Rescates del verano en la montaña: más senderistas desorientados e indispuestos

El grupo de bomberos del SEPA, a bordo del helicóptero medicalizado, ha sido requerido casi el doble de ocasiones que el año pasado

Helicóptero del SEPA
Helicóptero del SEPA

Redaccion

Saber a dónde se va, mirar por dónde se pisa e ir bien preparado podrían ser tres consejos elementales para hacer una ruta de montaña de varias horas. En la mochila no pueden faltar agua y comida, con algo dulce y frutos secos y, fundamental, calzado apropiado. Por ejemplo, por Picos de Europa o la ruta del Cares, hay que llevar botas de montaña. Y prever el tiempo que va a hacer: la niebla no es buena compañera y, el calor, si no se va bien protegido, menos. El sentido común, y más en un verano tan caluroso y multitudinario como este, se hace imprescindible cuando se sale de monte para evitar males mayores. Pero es cierto que los accidentes ocurren y, a veces, resulta inevitable tener que pedir auxilio a los servicios de emergencias.

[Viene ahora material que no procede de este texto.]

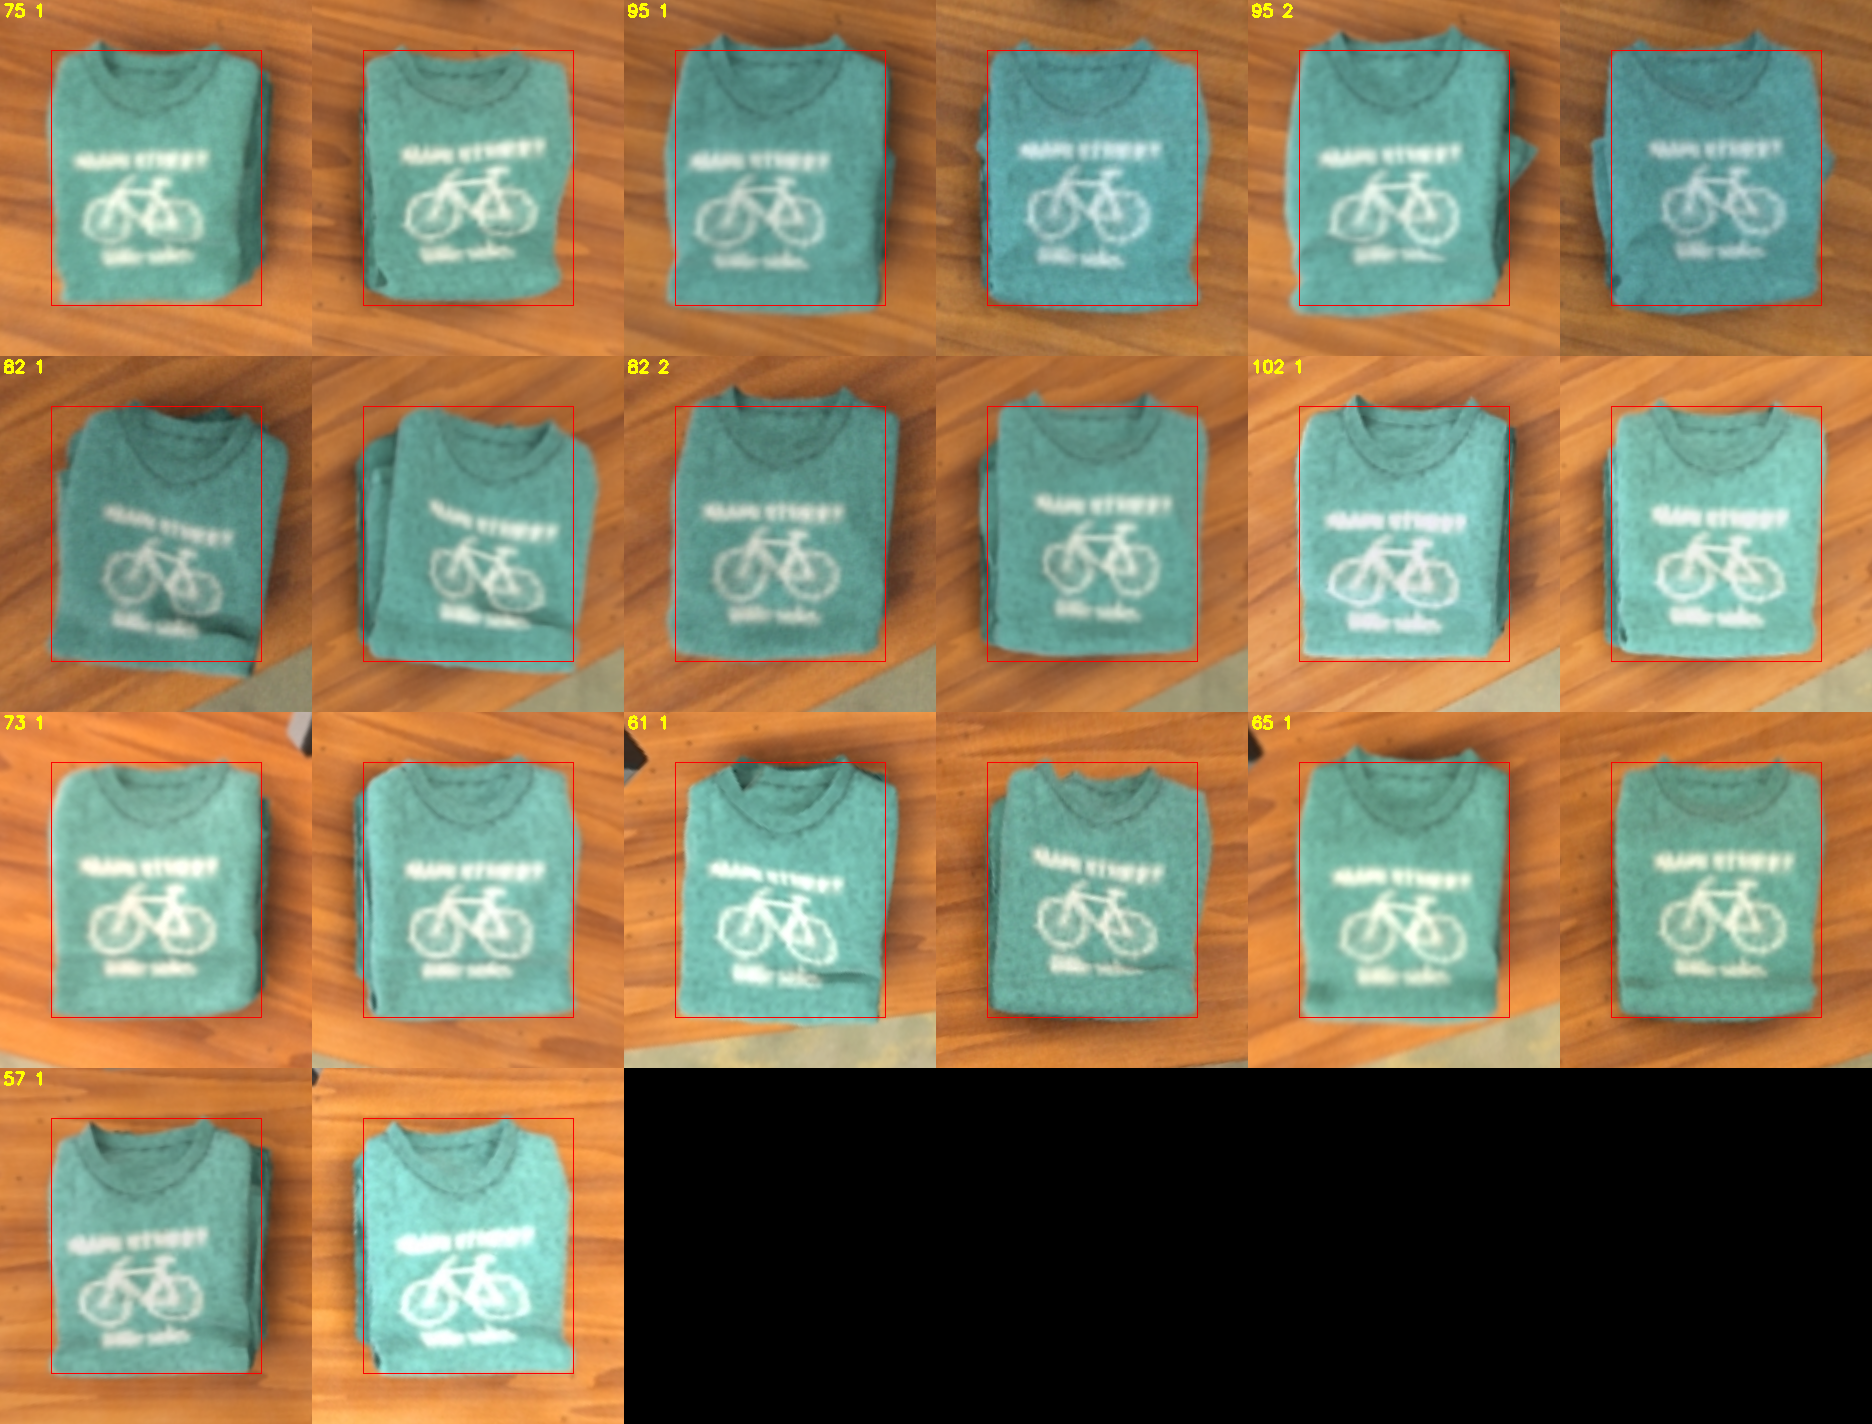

Sin embargo, este verano, y sobre todo en agosto, el Grupo de Rescate de Bomberos del Servicio de Emergencias del Principado de Asturias (SEPA), a bordo del helicóptero medicalizado, se ha tenido que emplear a fondo. Más que el año pasado, prácticamente todos los fines de semanas, con intervenciones a veces consecutivas en la misma jornada y, en ocasiones, realmente complicadas en las que arriesgan su vida para salvar a otras personas. En agosto incluso han tenido casi el doble de intervenciones en montaña y también en los rescates de personas que se quedan enriscadas en la costa, en playas que se quedan sin salida cuando sube la marea. 

Este verano, además, ha habido más intervenciones con un mayor número de personas afectadas. Hay dos ejemplos destacados. Por un lado, los senderistas que se han desorientado, en ocasiones hasta cuatro en una misma intervención cuando el año pasado solían ser, como mucho, dos. O los que, durante la travesía, se han sentido indispuestos por varias razones, como deshidratación o fatiga.

Hay que recordar que otro de los consejos elementales cuando se sale de monte es estar preparado físicamente, más si cabe si la jornada es calurosa como ha ocurrido la mayoría de los días de julio, agosto y lo que llevamos de septiembre. Precisamente en septiembre del año pasado eran solo tres las intervenciones destacadas del grupo de rescate de bomberos mediante helicóptero y, este año, hasta el pasado día 14, ya son siete los rescates que se han tenido que llevar a cabo con 10 personas implicadas en ellos.

De momento, y a falta de la mitad de septiembre, agoto se lleva la palma con la veintena de intervenciones que fueron comunicadas y en las que se rescató a casi una treintena de personas, en su mayoría por haberse desorientado mientras realizaban una ruta de montaña, por haber quedado enriscados en zonas de playa y acantilados, por haber sufrido una caída con lesiones y por haberse sentido indispuestos durante la caminata. Ese mes hubo que lamentar la muerte de una persona que se encontraba realizando una travesía en Laviana.

En agosto del año pasado, sin embargo, se habían realizado una docena de rescates en los que se vieron implicados una quincena de senderistas con motivos diversos como la desorientación, la deshidratación, caídas o por quedarse enriscados en zona de montaña.

En julio, mes en el que también falleció una joven de 14 años al volcar su canoa en el río Cares, se registraban la mitad de intervenciones que requirieron de un rescate con helicóptero que en agosto, algo más que en el mismo mes del año anterior pero con más personas implicadas en conjunto. En torno a una quincena de excursionistas de los que la mitad se perdieron haciendo la ruta, a veces por la niebla, otras por hacer una ruta de varios días en la que la vuelta se acaba complicando.

En junio, sin embargo, abundaron las caídas por encima del resto de motivos para tener que se rescatado. Hasta una decena de intervenciones se registraron ese mes en el que finalizó el estado de alarma decretado por la pandemia de coronavirus. Y, en cuanto a las zonas más recurrentes para los rescates, destaca por supuesto Cabrales.